小説2 | ナノ

不安そうな顔を僕に向けて、消え入りそうなこえで僕の名前を呼ぶ。
そんな花子を見ると、僕はどうにもこうにも、気持ちが抑えられなくなるほどに嬉しくて跳ねる心を沈めることばかりに必死になってしまって、もう邪な気持ちばかり先行する自分に嫌悪する感情ばかりに支配されて、そのせいで花子に向けるハズの意識が余計なモノに注がれていることに苛々して、とにかく僕の外見は涼しい顔をしていても内面は大忙し。ドタバタ騒ぎよろしく展開してしまう、というわけで。ああ。

いままさにそんな状況の僕がここにいる。
目の前で俯いている花子はまだ制服のままだ。どうやら家に帰ってすぐに僕の家へやってきたらしい。

「かずま。」
「今日は…どうしたの。」
「うん、ちょっと。」
「そう。」
「うん。」
「三之助と左門に、」

そこでわざと言葉を切ると、花子がすこし体を縮こまらせた。それは予想通りでいつもの花子の行動だから、僕は何も驚かずにそのまま続きの言葉を口にする。

「…かまってもらってる?」
「…うーん。」

笑って濁すように、笑えば濁されると信じているように。花子は自嘲気味に笑った。痛々しさを必死に隠しているのがバレバレで、余計にその姿が痛々しくうつっていることも知らずに。

「今日もふられたの。」
「うん。今日も作兵衛と、ふたりで帰ってきた。」

悲しそうに事実を告げる彼女の頭を、触れるか触れないかくらいで撫でてしまったのは無意識だった。でも彼女は、僕のいとおしい気持ちなんて全く気がつかないというように、いや実際彼女は気がついていないのだろうけど、僕の手を振り払うように上を向いた。
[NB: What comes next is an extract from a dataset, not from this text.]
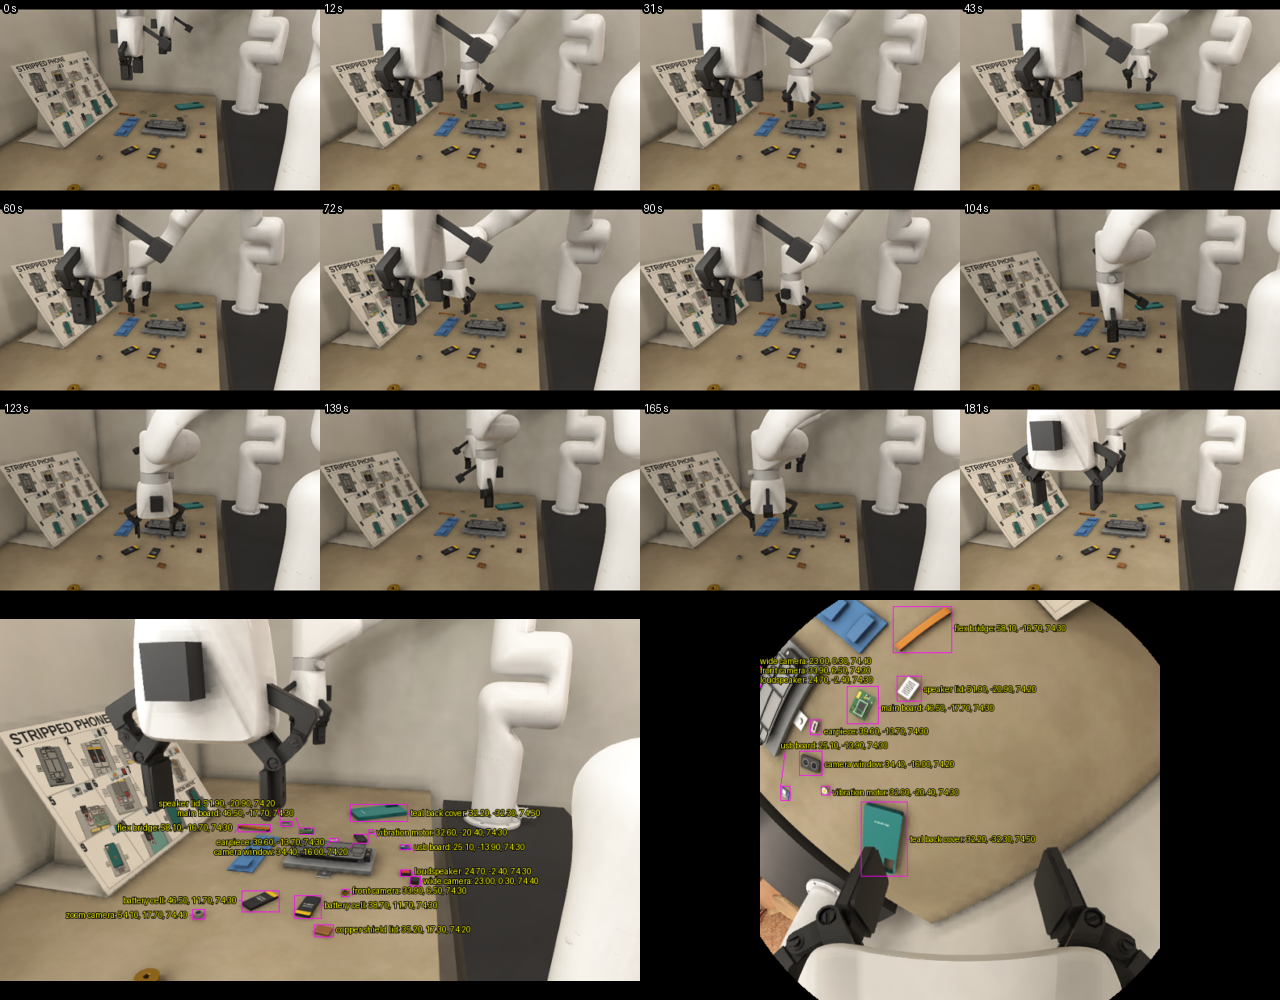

ひとつ注釈しておくと、僕の内面がドタバタ大騒ぎだからといって彼女の話に集中できないほど僕の感情が暴走しているわけではないのだ。なんせ僕の体は彼女に反応すると言っても過言ではないほどに、実際彼女を前にしてみるとすうっと冷静になれるようになっているのだから。本当に僕は、僕のことをよくわかっている。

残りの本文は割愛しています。